Monday 16 December 2019

My express passport renewal experience and 95K FCFA fine

My passport was due to expire but I opted against renewing and travelled out of Ghana. I hoped to return before eventual expiry to renew but matters got out of hand and I was left without a travel document in a foreign country.

Summary: I brought upon myself a passport expiry situation whiles residing in another country. How I got out of the country (Congo Republic) and renewed my expired document is the subject of this piece.

I left Ghana in July 2018 knowing that my passport expired in March 2019, I expected to fly back early in the month ahead of the expiry but that was not to be, that is how I wound up with passport that could not take me past immigration.

In April, I attended the marriage ceremony of a Congolese colleague in the capital Brazzaville, that trip afforded me the opportunity to visit the Ghana consulate and apply for a new passport.

It turns out that the consulate was unable to issue passports and could only help me with a temporal travel document (Laisser-Passer) which could enable me travel home when next I wanted to. I could renew once back home.

An official of the embassy gave me a contact to deal with once I was ready to renew. An immigration officer at the airport when I arrived also advanced a similar offer but I had psychologically turned down both offers – I had a digital plan.

I had once listened to a radio program in Congo, where the Ghana passports boss was assuring of a new regime for applicants. Per his account, the hitherto deliberately disorderly and chaotic process of old had been replaced by an effectively orderly structure – the Passport Application Centers, PAC.


The part to do with expedited applications made it all the more interesting, that one apply for and receive their passports within 10 working days. I had read largely positive PAC reviews on social media and I itched to test the system that meant I’d pay less for the same document than when I first applied for same in 2014.

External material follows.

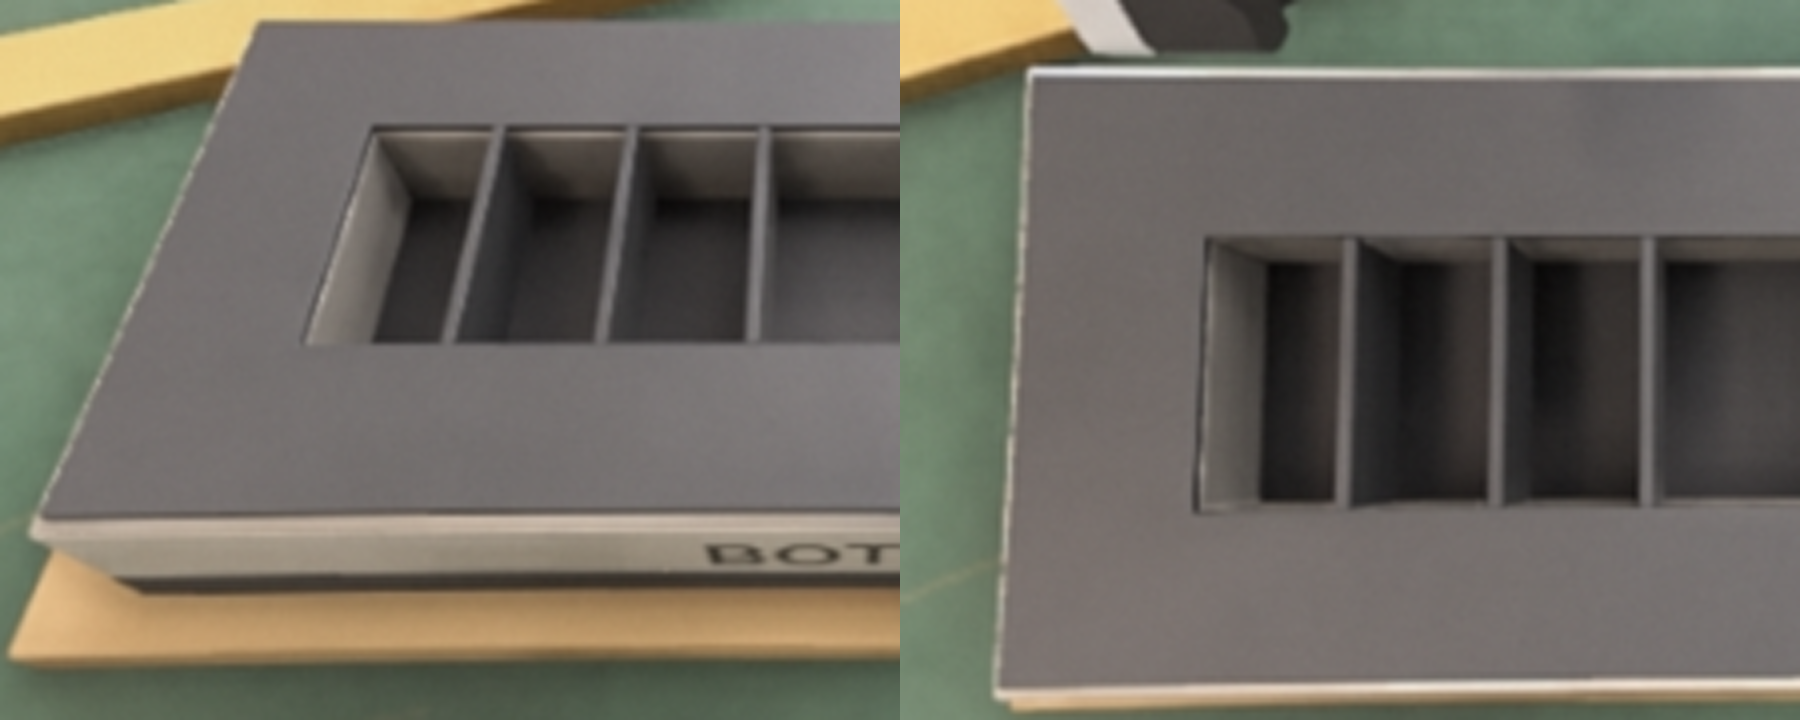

Instead of walking in to a post office or bank to fetch the forms, all I needed to start off was to pay for the forms via mobilemoney service. I received a code and created an account on the Foreign Ministry website.

The hard part was with filling the well-known four-part form. I was done with that laborious process in two days partly because I needed to contact a guarantor to sign off the application, in my case, an accountant registered with the Institute of Certified Chartered Accountants Ghana.

I selected a processing center, the Accra Digital Center PAC, and showed up for vetting of my documents and capturing of biometric details. The whole exercise lasted less than four hours. Now was the time for a nail biting period of waiting.

I had a flight to catch but I was 11 working days from the date. Was the application going to beat the deadline and save me the cost of rescheduling? Day 10 arrived and I passed by the PAC and was told belatedly that 10 days was the minimum period and only then did I get to know the maximum – 15 days.

I kept taps on my application via the “Status” page on the Ministry’s website. The website became the traditional - middleman or third party – that usually helped facilitate the process.

Eventually the 10th day elapsed without success for me, I was forced to reschedule my flight by a week, which move cost me 95,000 XAF, an equivalent of 700 cedis.

Passport was ready on Day 13 of application and I got a text message to collect it at the designated center. In total, I had paid 250 cedis to the passport office plus other clerical costs that could bring the cost to 300 cedis.

In 2014, I paid 300 cedis to a middleman aside buying a 50 cedis form from the bank. Despite the flight rescheduling cost, I felt good trusting my instincts with the application. I see my episode as an added testimony to the orderliness of passport applications.

And to think that the current one will run for a decade (2019 – 2029) is by far the best decision government must have taken. In a five-year period, I did three round trips between Ghana (Accra) and Congo Republic (Pointe Noire). 

I smell Saudi Arabia as a destination within the validity duration of my new passport insha Allah – the Hajj, is huge on my travel plans. We plan and Allah plans, and HE is the best of planners.